Using the St Jude Lifetime Cohort (SJLIFE),5 we previously characterized the prevalence and spectrum of pathogenic/likely pathogenic (P/LP) mutations in 60 genes associated with well-established autosomal dominant cancer predisposition syndromes and found that carriers of P/LP mutations have a greater risk of SNs.4 Notably, some cancer predisposition genes are also DNA repair genes (DRGs), suggesting that pathogenic mutations in DNA repair processes may play a role in the development of SNs among childhood cancer survivors.

DNA repair is essential for the maintenance of genome integrity. The various forms of DNA damage caused by genetic (ie, germline mutations) and/or environmental (ie, genotoxic agents) factors6 can be repaired through 6 major DNA repair pathways: base excision repair (BER), Fanconi anemia (FA), homologous recombination (HR), mismatch repair (MMR), nucleotide excision repair (NER), and nonhomologous end joining (NHEJ). Defects in some DRGs elevate risks for hereditary cancers or syndromes associated with specific malignancies.7,8 Most of these syndromes, such as Bloom syndrome, Nijmegen breakage syndrome, and FA, are characterized by autosomal recessive inheritance of DRG defects with low penetrance in the general population and have a limited contribution to the overall cancer burden.8 Nevertheless, monoallelic pathogenic mutations of these DRGs have been reported to be associated with increased risk of cancers. For instance, monoallelic mutation carriers of BLM,9 an HR gene, and monoallelic mutation carriers of MUTYH,10 a BER gene, have increased risk of developing colorectal cancer; and monoallelic FANCC mutations in the FA pathway increase risk of breast cancer.11 Moreover, specific DNA repair pathways are responsible for repairing DNA damages caused by certain treatment exposures cancer survivors had received.12-16 For example, DNA double-strand breaks caused by ionizing radiation or anthracyclines can be repaired by HR or NHEJ pathway.12 Germline deficiencies in these DNA repair pathways may be exacerbated by these treatment exposures and lead to oncogenic genomic instability and hence increase SN risk.
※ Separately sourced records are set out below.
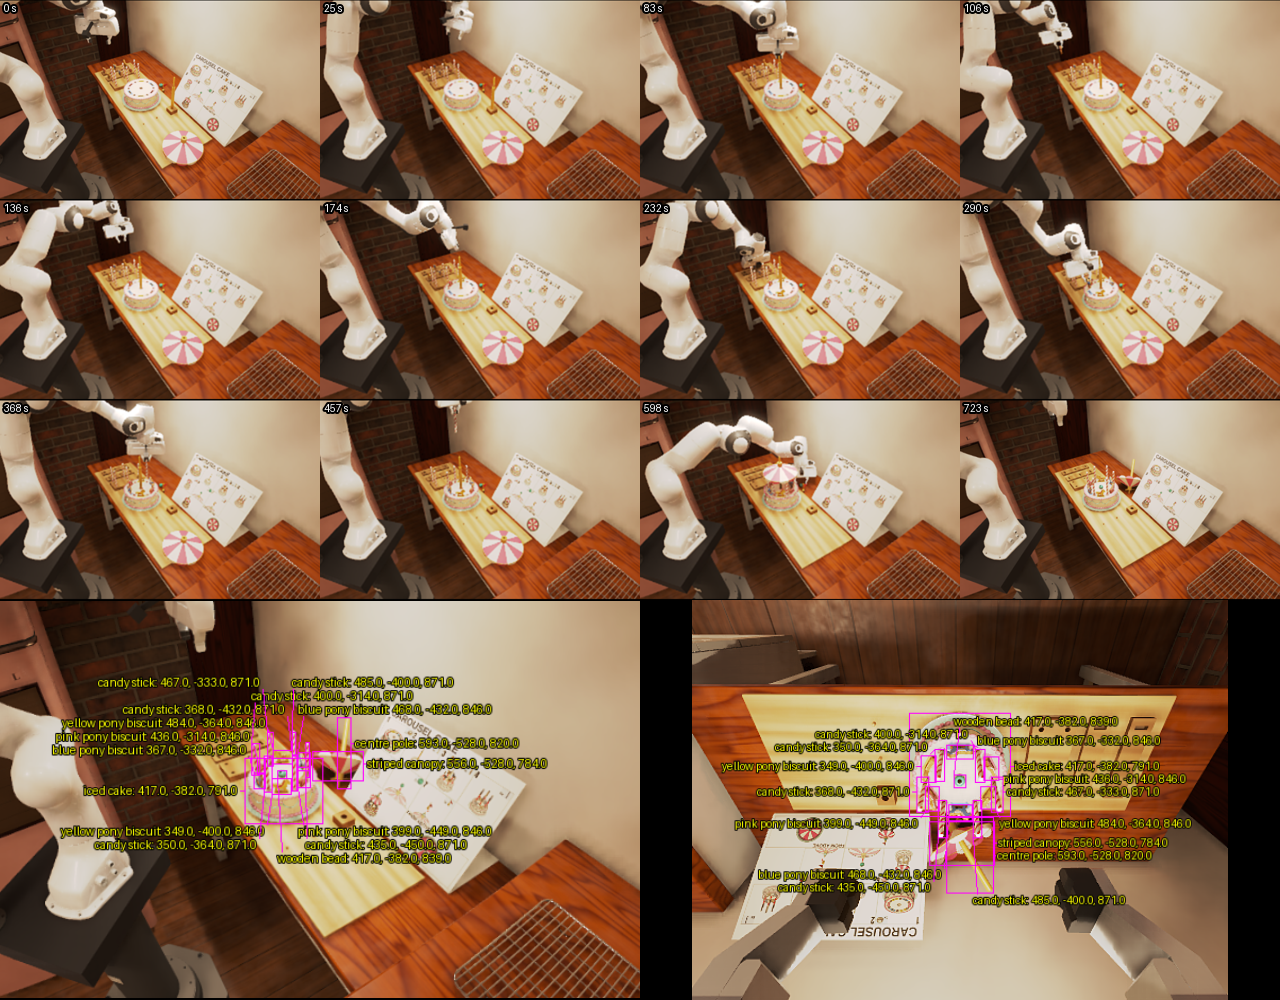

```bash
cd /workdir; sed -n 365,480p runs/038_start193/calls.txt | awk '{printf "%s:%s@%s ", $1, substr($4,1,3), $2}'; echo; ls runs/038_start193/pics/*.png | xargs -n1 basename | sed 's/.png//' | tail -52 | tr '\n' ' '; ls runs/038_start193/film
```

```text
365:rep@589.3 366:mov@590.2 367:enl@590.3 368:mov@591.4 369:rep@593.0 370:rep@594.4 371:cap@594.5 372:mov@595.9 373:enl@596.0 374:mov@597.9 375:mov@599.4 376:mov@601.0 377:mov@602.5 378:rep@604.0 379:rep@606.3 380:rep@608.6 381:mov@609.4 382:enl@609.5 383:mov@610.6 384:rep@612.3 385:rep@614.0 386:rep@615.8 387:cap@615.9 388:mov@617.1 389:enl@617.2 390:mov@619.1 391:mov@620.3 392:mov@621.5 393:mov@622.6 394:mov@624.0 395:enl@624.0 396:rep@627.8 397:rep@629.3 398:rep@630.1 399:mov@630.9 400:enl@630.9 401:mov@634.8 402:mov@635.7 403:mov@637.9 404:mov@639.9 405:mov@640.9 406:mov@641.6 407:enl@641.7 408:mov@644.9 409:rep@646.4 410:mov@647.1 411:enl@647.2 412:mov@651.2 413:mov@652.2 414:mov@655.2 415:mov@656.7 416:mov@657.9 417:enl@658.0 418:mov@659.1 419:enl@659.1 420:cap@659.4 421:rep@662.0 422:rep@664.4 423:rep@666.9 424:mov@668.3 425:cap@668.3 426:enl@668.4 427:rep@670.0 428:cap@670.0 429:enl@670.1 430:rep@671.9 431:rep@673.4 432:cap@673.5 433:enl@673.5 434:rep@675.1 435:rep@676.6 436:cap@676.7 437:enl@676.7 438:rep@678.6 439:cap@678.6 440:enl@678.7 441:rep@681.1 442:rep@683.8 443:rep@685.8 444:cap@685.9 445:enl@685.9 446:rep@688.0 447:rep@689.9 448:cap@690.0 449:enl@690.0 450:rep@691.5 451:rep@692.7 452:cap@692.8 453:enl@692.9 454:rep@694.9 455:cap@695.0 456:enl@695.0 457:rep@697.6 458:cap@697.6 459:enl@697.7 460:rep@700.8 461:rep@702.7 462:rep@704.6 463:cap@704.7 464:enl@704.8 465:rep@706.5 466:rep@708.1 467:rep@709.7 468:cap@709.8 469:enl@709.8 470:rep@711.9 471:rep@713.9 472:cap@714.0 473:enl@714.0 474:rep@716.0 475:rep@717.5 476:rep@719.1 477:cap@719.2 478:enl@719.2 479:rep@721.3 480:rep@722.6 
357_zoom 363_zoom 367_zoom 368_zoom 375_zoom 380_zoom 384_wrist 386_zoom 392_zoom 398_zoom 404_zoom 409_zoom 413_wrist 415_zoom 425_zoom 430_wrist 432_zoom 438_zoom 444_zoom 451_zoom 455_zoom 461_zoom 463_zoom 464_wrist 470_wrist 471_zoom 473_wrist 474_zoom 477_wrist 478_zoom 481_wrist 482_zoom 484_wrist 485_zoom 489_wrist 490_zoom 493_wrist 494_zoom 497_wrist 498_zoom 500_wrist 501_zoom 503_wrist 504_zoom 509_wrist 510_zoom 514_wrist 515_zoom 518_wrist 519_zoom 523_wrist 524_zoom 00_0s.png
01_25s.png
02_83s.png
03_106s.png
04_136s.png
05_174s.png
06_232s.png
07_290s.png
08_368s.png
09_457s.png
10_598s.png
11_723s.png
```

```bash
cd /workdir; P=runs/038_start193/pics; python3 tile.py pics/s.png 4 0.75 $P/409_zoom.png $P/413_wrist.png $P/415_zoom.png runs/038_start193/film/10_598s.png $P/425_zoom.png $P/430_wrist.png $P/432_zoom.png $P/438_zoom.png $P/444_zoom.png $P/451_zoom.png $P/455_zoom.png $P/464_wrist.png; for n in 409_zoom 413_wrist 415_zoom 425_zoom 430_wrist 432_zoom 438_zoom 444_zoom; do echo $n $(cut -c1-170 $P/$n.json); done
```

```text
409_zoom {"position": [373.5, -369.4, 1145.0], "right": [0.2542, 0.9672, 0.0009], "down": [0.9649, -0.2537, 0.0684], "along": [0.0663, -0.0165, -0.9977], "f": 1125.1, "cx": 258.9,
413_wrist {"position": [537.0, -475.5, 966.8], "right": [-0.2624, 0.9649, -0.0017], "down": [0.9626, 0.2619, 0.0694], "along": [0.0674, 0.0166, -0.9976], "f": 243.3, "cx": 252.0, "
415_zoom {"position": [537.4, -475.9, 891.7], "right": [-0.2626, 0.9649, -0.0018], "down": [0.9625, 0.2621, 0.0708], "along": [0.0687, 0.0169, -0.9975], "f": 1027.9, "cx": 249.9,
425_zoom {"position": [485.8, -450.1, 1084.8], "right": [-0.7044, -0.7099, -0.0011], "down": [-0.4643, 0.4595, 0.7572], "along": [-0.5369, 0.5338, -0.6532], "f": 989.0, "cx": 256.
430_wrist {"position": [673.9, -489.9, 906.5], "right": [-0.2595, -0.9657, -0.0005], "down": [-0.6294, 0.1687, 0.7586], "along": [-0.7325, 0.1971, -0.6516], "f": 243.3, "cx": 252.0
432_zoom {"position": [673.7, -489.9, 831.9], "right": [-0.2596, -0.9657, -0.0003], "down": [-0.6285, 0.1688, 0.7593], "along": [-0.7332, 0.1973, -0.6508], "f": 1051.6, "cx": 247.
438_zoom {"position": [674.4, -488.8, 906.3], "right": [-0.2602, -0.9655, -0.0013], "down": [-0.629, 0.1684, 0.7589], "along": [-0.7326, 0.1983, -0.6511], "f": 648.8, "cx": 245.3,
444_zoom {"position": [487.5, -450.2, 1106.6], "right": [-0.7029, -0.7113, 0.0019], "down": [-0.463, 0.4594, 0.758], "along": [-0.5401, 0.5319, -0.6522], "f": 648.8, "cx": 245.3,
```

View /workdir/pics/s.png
Therefore, we hypothesized that pathogenic mutations in DRGs of specific pathways, regardless of the mode of inheritance of the associated syndromes, may lead to suboptimal DNA repair proficiency resulting in the accumulation of specific DNA errors and contribute to the risk of SNs among childhood cancer survivors, especially those treated with high doses of certain radiotherapy (RT) and/or chemotherapeutic agents.

METHODS

Study Participants

The SJLIFE study is a retrospective cohort with prospective clinical follow-up and ongoing enrollment of survivors of childhood cancer treated at St Jude Children’s Research Hospital.5 For the current analysis, 4,402 survivors completed SJLIFE clinical assessment, provided a blood sample for DNA sequencing, and were followed until December 31, 2016. Procedures of SJLIFE have been approved by the St Jude Institutional Review Board, and participants provided written informed consent. Genetic findings from this study are strictly used for research purpose only, as indicated in the signed consent form.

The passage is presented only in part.